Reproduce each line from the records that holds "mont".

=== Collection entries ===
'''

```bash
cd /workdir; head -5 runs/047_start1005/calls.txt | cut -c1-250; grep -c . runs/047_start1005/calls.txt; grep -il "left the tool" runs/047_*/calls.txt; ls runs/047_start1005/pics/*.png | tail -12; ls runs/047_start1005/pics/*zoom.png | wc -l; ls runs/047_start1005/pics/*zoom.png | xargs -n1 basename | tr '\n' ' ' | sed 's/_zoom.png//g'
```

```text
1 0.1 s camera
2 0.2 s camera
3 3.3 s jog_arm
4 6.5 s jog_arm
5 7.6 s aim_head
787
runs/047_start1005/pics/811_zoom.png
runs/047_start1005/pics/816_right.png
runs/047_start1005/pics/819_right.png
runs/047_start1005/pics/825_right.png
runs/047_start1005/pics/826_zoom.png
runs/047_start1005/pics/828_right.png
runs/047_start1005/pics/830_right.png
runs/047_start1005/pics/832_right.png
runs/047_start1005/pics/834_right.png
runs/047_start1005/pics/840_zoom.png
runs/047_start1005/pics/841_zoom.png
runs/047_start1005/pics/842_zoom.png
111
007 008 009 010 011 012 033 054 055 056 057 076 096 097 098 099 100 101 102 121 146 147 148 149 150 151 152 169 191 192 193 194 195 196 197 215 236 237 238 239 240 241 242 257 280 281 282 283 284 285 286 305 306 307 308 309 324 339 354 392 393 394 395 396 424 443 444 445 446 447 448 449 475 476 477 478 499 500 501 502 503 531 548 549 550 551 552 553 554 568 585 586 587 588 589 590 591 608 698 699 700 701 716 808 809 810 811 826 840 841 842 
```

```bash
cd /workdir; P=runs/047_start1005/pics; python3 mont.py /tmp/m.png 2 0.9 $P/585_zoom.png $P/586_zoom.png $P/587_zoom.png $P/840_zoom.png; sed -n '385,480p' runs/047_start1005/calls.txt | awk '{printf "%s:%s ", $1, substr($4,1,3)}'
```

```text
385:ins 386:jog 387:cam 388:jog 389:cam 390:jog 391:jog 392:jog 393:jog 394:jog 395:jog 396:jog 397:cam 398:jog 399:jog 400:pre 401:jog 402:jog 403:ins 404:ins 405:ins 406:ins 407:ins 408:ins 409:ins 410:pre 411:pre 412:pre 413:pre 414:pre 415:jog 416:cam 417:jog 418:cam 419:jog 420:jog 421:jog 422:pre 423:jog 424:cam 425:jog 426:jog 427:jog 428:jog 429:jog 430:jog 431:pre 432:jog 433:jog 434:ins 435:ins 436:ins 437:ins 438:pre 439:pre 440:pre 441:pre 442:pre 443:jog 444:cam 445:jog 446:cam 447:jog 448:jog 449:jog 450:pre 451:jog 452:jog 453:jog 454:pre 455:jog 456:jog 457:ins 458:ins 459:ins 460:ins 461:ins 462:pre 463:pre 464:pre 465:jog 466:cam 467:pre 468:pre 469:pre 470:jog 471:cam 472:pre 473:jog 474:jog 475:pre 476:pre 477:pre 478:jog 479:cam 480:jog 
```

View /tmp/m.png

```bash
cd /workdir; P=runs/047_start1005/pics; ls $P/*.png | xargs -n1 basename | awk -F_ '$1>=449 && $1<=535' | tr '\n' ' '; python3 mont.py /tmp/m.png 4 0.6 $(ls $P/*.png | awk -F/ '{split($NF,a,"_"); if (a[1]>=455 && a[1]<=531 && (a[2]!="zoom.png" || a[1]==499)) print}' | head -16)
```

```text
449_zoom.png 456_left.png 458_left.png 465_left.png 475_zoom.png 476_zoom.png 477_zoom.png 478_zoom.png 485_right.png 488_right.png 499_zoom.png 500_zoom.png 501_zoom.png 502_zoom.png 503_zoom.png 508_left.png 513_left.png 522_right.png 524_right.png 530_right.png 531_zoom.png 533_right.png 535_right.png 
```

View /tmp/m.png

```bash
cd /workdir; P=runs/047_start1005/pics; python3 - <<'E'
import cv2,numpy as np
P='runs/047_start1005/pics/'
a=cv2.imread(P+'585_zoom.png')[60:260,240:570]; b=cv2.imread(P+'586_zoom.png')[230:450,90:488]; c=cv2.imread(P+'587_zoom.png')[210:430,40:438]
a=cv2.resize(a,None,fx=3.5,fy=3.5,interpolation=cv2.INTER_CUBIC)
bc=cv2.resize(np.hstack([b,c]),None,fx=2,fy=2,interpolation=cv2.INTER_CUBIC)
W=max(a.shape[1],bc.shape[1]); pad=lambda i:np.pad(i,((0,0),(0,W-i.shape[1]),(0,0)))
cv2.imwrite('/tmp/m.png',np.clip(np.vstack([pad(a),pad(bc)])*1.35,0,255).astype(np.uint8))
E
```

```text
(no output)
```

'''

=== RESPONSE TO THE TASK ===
cd /workdir; P=runs/047_start1005/pics; python3 mont.py /tmp/m.png 2 0.9 $P/585_zoom.png $P/586_zoom.png $P/587_zoom.png $P/840_zoom.png; sed -n '385,480p' runs/047_start1005/calls.txt | awk '{printf "%s:%s ", $1, substr($4,1,3)}'
cd /workdir; P=runs/047_start1005/pics; ls $P/*.png | xargs -n1 basename | awk -F_ '$1>=449 && $1<=535' | tr '\n' ' '; python3 mont.py /tmp/m.png 4 0.6 $(ls $P/*.png | awk -F/ '{split($NF,a,"_"); if (a[1]>=455 && a[1]<=531 && (a[2]!="zoom.png" || a[1]==499)) print}' | head -16)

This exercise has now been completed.